Häuslicher Streit, unter dem hauptsachlich sein Sohn und seine Frau zu leiden hatten, war bei ihm keine Seltenheit mehr. — Friede und Freude waren aus dem Hause Gramlichs gewichen, er suchte sie deshalb auswärts, wozu ihm seine Fuhren vielfache Gelegenheit boten.
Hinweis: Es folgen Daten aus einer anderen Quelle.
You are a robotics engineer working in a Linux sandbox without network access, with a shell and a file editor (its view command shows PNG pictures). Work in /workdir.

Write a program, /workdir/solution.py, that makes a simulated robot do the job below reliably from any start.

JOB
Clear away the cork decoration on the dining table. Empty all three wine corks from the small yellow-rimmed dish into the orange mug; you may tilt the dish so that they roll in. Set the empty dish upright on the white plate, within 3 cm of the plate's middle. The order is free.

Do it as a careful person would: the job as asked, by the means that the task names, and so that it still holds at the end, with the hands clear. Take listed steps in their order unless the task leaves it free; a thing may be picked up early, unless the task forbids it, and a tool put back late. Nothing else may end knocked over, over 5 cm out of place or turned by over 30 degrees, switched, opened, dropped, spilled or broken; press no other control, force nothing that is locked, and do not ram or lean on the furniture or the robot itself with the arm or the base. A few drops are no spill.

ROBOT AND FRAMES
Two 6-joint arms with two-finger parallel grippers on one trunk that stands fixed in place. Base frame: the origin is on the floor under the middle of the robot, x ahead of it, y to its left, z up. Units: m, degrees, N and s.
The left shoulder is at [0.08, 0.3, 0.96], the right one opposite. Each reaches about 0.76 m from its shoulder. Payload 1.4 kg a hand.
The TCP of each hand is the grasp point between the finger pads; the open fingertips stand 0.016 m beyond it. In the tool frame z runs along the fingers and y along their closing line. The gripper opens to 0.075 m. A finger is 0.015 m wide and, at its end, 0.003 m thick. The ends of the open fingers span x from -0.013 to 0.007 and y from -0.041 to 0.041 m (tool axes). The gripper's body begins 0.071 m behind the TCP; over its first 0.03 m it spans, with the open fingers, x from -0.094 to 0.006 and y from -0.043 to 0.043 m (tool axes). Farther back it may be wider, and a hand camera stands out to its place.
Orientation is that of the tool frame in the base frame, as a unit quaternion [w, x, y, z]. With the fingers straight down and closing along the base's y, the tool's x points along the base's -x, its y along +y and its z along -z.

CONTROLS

In Wein und Bier wollte er seinen Missmut ertränken, im Karten- und Würfelspiel sollte das Glück ihm kommen, das in so sichtlich bei seiner Arbeit verließ. — Der arme Gramlich, er machte dadurch sein Unglück nur größer, es wuchs von Tag zu Tag mit zunehmender Eile. — Bald mußte die rettende Hand erscheinen, sonst war es zu spät.

Jakob hatte einen weit ruhigeren Charakter als sein Vater, und wie dieser mit Leib und Seele an dem Fuhrwesen hing, so war er dem Ackerbau zugetan, und fühlte sich nirgends glücklicher als bei landwirtschaftlicher Arbeit, sei es nun, dass er die Tiers verpflegte und reinigte und die Stallungen besorgte, sei es, dass er mit der Hacke arbeitete. — Nichts gewährte ihm aber eine größere Freude, als wenn er einen Acker schön pflügen konnte. Darum finden wir ihn auch heute schon so früh emsig und fröhlich auf dem Felde beschäftigt. Er hatte ganz seine traurige Lage vergessen, er hatte vergessen, dass er Nachmittags schon wieder dem leidigen Fuhrwesen nachgehen und den lieben Feldbau verlassen mußte, indem er in die nahe Stadt Holz zu führen hatte; er dachte nicht daran, wie mancher Acker seines Vaters bei dieser günstigen Witterung hätte gepflügt und gedüngt werden müssen, wenn die Früchte gedeihen sollten; denn wäre all' dieses seinem Geiste gegenwärtig gewesen, so hätte auch heute eine tiefe Missstimmung und Trauer sich seiner bemächtigt. — Seine Arbeit war schon ziemlich weit vorangerückt, und bereits waren die Pferde von dem schweren Geschäft im vollen Schweiß, da kam der Nachbar Wohlgemuth mit seinem Pfluge und zwei Kühen gefahren, dessen Acker neben dem von Gramlich lag.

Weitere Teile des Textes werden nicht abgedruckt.